Encaro Ignazio que está encostado na parede, de braços cruzados, perto da janela, em silêncio. Não sou previsível. Não posso ser. Não tem como ser! Já quebrei, no mínimo, 20 regras só por ter aceitado vir pra cá com Piero, o que, com certeza, eu nunca faria. E aqui estou, sendo chamada de previsível por alguém que nem sabe pronunciar meu nome direito. Mereço!
Encaro Ignazio, também de braços cruzados. Enquanto os pensamentos se moldam em minha mente tentando encontrar uma saída desse labirinto. E, como disse, não adianta discutir com ele.

— Tudo bem, Ignazio. -digo, em tom irônico, sou boa nisso- Você está certo! Sou previsível. Marque logo essa corrida de Kart.
— Viu? Eu disse que estava certo. Vou tentar marcar para amanhã.
— Você quem sabe. Vou descer para conversar com sua mãe e conhecer sua irmã. Licença.

Digo, enquanto saio do quarto. Quero deixar bem claro pra ele que brinco, até demais, mas não acho certo julgar as pessoas sem as conhecer.
Na sala, encontro Piero e Antonina rindo. Piero não está de boné hoje, veste blusa preta e bermuda jeans, mas os óculos continuam lá. Antonina, que está sentada à sua frente, é muito parecida com Caterina, os olhos, o sorriso, o rosto redondo. O engraçado e que as risadas são praticamente as mesmas para todos.
Ao me ver, Piero se levanta para me cumprimentar com um beijo no rosto e, em seguida, me apresenta à Nina. Aceno para o senhor Vito que está no portão, conversando com algumas crianças.

— Então, você é a famosa Mona? -Diz Nina, puxando assunto.
— Famosa? O Piero falou tanto assim de mim? -digo, rindo.
— Não só o Piero, ouvimos falar de você há quase duas semanas. É meio cansativo. -ela ri e dou risada pela forma como ela o faz.
— Para por ai Nina, é melhor deixar isso com ele. -repreende Piero, sempre rindo.
— Não estou entendendo nada. -Dou risada porque Nina solta uma gargalhada muito alto, e aposto que Piero ri pelo mesmo motivo que eu.
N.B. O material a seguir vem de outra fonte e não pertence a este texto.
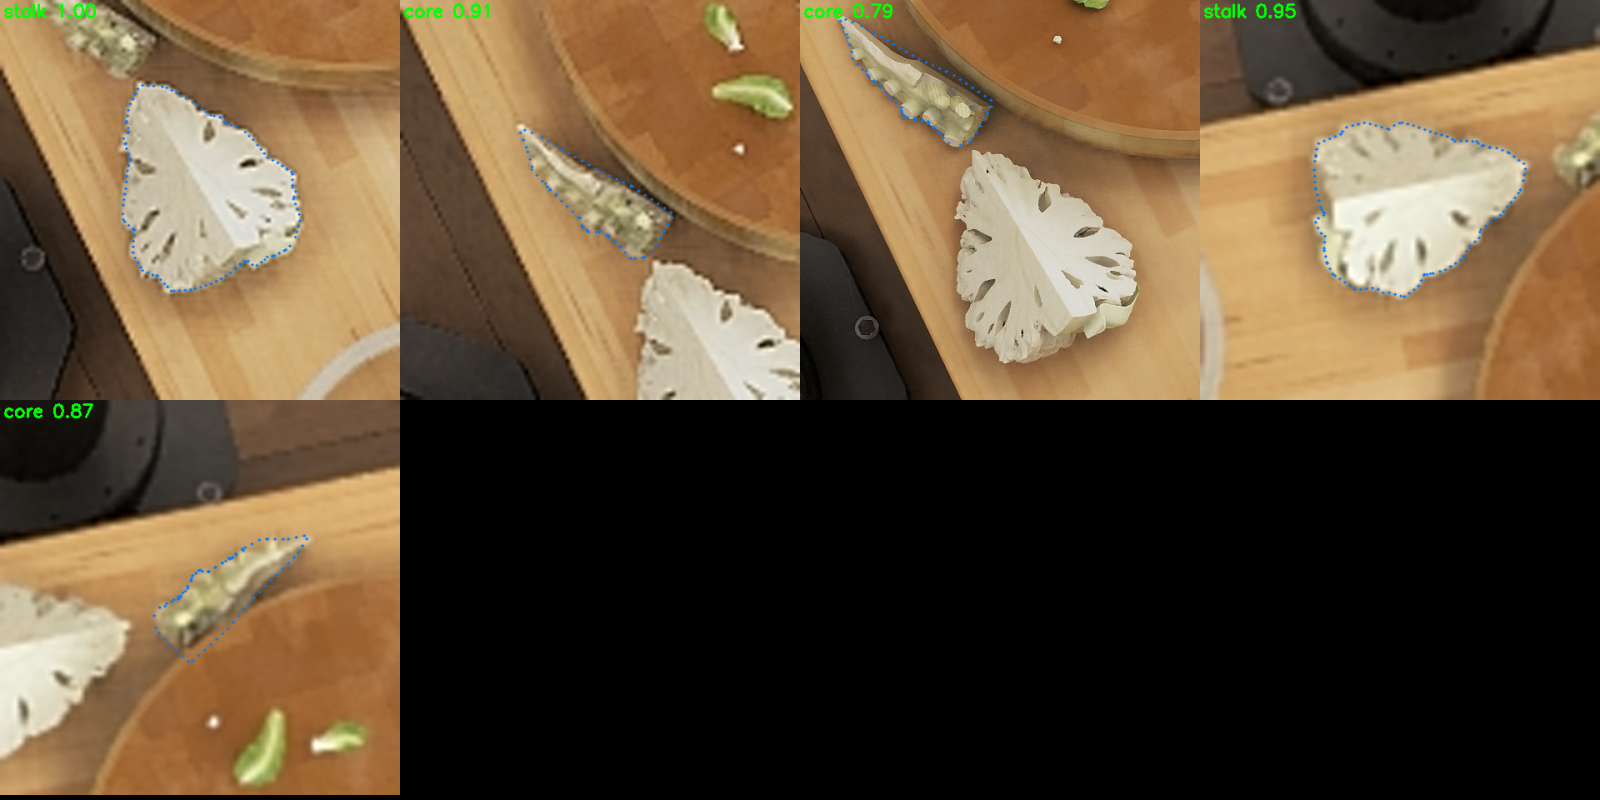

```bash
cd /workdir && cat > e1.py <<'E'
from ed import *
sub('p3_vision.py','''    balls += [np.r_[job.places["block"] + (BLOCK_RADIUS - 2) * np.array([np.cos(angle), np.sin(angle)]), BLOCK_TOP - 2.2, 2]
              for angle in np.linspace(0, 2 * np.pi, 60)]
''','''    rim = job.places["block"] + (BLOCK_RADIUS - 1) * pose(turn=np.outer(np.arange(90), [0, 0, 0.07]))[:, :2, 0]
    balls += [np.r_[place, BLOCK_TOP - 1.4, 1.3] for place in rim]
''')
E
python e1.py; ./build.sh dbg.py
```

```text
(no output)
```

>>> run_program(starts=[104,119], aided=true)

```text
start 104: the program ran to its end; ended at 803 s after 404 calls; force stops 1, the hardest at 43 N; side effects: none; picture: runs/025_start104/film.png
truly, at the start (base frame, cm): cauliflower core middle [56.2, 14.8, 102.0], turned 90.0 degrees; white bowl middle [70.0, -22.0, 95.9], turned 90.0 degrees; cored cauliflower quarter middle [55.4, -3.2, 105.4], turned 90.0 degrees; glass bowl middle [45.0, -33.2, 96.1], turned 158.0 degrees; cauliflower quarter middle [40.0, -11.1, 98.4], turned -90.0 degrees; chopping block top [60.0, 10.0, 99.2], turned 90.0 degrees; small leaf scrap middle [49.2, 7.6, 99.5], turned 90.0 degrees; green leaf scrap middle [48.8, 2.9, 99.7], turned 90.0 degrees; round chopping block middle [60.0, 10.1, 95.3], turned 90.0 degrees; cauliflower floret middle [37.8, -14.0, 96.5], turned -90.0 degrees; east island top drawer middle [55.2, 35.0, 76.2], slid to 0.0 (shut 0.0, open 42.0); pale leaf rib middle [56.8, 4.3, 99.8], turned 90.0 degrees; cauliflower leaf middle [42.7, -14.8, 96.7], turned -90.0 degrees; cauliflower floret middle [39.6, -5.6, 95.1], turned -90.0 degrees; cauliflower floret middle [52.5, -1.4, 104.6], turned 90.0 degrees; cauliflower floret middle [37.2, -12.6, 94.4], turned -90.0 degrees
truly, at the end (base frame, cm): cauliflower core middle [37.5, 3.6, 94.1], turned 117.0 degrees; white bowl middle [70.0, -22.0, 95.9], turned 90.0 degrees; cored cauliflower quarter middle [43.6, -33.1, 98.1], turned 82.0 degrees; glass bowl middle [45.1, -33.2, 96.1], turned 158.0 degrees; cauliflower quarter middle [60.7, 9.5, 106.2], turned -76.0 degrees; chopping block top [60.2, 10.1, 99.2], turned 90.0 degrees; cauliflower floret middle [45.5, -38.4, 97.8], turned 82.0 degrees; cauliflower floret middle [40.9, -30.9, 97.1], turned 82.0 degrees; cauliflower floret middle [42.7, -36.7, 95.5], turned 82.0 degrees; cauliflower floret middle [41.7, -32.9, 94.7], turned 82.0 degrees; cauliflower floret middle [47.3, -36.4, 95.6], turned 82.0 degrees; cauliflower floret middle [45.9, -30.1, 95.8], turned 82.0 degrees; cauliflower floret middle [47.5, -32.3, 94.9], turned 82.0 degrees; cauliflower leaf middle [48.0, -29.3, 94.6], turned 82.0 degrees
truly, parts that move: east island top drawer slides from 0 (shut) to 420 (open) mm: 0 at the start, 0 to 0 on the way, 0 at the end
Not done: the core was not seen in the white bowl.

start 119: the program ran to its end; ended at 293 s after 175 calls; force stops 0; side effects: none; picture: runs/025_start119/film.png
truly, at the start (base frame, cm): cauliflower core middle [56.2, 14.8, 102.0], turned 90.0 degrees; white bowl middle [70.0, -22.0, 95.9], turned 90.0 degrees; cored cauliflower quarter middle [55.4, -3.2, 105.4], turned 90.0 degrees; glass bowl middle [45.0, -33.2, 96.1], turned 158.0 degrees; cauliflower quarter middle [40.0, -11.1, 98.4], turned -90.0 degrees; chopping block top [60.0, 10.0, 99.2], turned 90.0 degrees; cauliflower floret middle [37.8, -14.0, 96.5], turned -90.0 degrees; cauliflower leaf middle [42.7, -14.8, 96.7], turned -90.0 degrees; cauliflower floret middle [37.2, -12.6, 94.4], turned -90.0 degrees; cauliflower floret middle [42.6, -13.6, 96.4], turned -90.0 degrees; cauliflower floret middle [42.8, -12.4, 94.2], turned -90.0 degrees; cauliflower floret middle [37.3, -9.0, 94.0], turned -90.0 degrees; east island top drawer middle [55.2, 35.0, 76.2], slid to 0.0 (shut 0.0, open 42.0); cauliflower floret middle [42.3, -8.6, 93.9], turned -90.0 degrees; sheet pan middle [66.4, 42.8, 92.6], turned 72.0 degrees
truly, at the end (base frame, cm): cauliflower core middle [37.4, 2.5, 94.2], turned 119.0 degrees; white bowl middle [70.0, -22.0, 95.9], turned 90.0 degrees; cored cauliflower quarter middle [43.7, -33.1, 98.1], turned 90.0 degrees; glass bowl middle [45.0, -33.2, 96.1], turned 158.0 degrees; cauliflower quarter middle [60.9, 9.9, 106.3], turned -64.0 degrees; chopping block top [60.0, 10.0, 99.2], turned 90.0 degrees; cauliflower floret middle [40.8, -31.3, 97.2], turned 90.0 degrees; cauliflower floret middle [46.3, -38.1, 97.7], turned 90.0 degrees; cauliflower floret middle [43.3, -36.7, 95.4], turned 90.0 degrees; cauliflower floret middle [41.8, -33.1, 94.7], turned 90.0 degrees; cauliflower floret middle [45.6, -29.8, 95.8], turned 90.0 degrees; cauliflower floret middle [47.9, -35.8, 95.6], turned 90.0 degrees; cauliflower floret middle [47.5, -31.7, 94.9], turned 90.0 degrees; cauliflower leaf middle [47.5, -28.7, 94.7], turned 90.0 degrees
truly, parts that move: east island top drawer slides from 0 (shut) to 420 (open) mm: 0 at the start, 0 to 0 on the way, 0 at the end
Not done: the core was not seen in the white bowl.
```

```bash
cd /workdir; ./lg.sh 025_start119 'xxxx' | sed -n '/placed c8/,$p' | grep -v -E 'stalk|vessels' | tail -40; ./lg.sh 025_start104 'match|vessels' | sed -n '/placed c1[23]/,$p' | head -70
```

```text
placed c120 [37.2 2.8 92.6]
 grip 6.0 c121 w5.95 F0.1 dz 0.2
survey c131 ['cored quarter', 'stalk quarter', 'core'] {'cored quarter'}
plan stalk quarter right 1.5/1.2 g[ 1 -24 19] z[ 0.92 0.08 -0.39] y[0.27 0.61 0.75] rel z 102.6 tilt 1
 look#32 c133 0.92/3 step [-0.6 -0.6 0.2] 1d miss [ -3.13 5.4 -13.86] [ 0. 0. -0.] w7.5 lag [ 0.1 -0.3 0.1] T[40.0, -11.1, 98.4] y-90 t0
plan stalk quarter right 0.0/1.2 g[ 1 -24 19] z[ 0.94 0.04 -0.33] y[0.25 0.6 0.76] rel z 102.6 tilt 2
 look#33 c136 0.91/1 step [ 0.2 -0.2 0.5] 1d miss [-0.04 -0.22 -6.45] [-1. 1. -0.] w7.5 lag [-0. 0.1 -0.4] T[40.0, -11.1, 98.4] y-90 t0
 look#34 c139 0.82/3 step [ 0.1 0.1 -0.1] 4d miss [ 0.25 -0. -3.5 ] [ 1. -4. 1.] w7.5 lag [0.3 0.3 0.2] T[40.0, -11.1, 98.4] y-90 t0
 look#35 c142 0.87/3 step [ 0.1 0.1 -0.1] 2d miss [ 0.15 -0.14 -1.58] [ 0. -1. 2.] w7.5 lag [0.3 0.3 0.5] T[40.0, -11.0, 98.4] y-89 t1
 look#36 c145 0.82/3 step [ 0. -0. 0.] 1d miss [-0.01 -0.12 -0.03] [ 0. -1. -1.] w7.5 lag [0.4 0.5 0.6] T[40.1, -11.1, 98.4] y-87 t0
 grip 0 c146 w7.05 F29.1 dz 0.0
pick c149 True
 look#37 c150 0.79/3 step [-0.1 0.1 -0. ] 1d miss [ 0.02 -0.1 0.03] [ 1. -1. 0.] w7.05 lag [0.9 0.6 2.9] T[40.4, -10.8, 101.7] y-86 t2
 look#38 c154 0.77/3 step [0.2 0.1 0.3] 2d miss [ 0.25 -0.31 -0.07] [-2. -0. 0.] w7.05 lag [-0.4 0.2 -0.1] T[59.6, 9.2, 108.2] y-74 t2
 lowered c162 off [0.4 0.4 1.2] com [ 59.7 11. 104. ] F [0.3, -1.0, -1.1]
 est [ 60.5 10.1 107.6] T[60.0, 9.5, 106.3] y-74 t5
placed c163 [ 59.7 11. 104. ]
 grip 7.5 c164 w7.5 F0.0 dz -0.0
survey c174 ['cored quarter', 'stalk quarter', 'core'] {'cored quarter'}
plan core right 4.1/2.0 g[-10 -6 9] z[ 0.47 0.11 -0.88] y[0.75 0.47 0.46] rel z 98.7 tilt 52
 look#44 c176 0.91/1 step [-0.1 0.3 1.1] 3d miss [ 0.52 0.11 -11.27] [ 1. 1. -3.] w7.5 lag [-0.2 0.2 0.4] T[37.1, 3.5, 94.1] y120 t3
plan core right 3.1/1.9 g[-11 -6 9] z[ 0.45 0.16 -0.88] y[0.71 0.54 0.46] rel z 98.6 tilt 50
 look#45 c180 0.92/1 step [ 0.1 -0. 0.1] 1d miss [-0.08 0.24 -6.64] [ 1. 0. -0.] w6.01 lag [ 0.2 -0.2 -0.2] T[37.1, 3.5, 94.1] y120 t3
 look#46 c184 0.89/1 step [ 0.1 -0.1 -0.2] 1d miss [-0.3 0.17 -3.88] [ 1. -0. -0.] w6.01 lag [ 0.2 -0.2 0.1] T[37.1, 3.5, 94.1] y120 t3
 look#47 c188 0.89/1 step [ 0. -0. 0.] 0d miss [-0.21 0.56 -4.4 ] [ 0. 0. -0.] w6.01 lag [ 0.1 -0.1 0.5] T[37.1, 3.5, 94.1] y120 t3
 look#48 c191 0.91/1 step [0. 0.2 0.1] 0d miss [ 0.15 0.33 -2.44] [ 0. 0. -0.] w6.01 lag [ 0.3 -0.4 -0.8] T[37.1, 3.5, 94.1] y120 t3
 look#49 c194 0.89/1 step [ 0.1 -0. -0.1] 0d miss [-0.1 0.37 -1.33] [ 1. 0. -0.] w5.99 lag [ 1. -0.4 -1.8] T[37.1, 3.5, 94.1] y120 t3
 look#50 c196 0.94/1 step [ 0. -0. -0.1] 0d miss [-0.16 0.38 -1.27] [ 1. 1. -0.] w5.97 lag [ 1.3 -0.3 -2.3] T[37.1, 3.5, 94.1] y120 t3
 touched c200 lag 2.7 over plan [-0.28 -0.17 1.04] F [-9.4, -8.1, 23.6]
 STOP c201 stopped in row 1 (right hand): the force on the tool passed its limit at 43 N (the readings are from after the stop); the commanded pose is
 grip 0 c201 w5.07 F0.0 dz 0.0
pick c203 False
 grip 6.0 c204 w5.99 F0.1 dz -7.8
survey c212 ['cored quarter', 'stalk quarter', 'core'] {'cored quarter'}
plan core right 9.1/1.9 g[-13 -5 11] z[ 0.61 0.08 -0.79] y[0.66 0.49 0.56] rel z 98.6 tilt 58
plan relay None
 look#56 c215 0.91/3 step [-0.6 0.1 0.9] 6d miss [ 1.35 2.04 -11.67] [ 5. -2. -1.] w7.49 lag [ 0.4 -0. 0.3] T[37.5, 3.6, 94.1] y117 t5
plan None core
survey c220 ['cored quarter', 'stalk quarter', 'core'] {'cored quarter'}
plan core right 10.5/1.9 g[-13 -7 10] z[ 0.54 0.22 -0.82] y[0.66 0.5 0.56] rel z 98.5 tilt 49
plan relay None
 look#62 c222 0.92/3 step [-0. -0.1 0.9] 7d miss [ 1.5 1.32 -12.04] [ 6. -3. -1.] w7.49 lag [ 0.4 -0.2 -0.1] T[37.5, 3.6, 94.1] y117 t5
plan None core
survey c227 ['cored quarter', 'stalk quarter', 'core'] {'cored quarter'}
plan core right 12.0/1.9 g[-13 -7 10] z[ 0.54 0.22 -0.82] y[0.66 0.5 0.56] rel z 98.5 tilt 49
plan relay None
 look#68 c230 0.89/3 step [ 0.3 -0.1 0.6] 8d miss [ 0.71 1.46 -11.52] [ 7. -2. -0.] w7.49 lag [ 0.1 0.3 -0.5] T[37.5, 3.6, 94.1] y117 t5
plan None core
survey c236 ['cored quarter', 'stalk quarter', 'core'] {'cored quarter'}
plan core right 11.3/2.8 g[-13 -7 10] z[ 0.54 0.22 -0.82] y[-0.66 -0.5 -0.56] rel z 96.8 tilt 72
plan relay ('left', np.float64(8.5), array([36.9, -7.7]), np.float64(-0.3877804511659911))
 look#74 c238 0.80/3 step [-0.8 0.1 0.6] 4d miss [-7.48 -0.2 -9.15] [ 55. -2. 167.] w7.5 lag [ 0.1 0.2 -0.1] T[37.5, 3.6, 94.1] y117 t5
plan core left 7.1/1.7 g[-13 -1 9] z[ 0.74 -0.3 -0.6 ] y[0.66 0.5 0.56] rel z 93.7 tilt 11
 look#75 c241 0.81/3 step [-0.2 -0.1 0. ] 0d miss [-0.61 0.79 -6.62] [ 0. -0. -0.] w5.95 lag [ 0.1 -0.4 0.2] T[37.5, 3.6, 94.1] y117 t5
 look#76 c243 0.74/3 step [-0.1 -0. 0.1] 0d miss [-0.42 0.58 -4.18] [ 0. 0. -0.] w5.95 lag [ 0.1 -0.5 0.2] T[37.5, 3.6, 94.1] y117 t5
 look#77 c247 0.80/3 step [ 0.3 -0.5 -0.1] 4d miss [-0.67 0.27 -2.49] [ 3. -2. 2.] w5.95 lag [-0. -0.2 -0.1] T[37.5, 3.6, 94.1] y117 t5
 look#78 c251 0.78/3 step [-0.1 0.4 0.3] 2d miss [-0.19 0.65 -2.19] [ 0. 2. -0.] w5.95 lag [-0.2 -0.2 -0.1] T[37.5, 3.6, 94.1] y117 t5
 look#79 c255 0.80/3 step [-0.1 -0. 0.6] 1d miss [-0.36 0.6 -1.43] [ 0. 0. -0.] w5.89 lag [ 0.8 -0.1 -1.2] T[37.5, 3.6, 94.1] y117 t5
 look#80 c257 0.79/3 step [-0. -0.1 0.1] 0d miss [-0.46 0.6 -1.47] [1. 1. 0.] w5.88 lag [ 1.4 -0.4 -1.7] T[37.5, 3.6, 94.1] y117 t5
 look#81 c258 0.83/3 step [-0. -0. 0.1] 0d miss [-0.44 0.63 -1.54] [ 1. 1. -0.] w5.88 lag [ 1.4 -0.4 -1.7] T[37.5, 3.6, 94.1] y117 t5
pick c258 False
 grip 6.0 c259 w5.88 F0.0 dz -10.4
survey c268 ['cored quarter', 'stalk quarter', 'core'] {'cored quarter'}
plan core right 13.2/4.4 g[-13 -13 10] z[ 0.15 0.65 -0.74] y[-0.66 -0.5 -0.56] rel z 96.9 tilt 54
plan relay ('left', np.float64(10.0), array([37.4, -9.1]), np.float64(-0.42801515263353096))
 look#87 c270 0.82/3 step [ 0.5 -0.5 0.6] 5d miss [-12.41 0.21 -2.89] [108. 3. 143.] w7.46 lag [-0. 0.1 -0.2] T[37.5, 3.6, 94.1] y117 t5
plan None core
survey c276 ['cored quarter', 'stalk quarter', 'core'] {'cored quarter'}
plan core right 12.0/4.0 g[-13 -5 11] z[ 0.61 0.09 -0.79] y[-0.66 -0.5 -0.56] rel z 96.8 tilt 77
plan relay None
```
Ignazio se senta ao lado de Piero depois de os cumprimentar.

— Então… como foi a noite, Moh? -Pergunta Piero.
— Bacana… só mais seis dias. -respondo.
— Foi tão ruim assim, Ignazio? -Pergunta Nina, com cara de confusa.- A primeira garota que você trás pra casa, a primeira pessoa que gostamos, e você a decepciona na primeira noite? Que horror. -respiro fundo. Caterina disse que não seria fácil.
— Nina, calma. A Mona é vergonhosa. Olha pra ela, daqui a pouco ela incha e voa tentando ir embora. -diz Piero, rindo, mas agradeço silenciosamente a forma dele tentar me deixar calma e mudar de assunto- Moh, conversei com Caterina, e ela disse que te leva a igreja amanhã, e minha mãe ligou dizendo que te leva na igreja São Francisco no domingo que vem, ta bom?

Cresci dentro da Igreja, pra minha mãe isso era muito importante. Toda a minha índole vem dos ensinamentos. Não falto às missas no domingo, não importa onde eu estiver, e tento manter meu contato com Deus sempre ativo. Não é fácil, claro, mas tentar já é alguma coisa. Mariagrazia, Francesco e Piero me acompanharam nos domingos anteriores, revesando, e Eleonora, a mãe deles, prometeu que me levaria no domingo que estivesse livre.
Ainda não sei muito sobre a família de Caterina, mas já me sinto mais segura só por saber que ela irá me acompanhar amanhã.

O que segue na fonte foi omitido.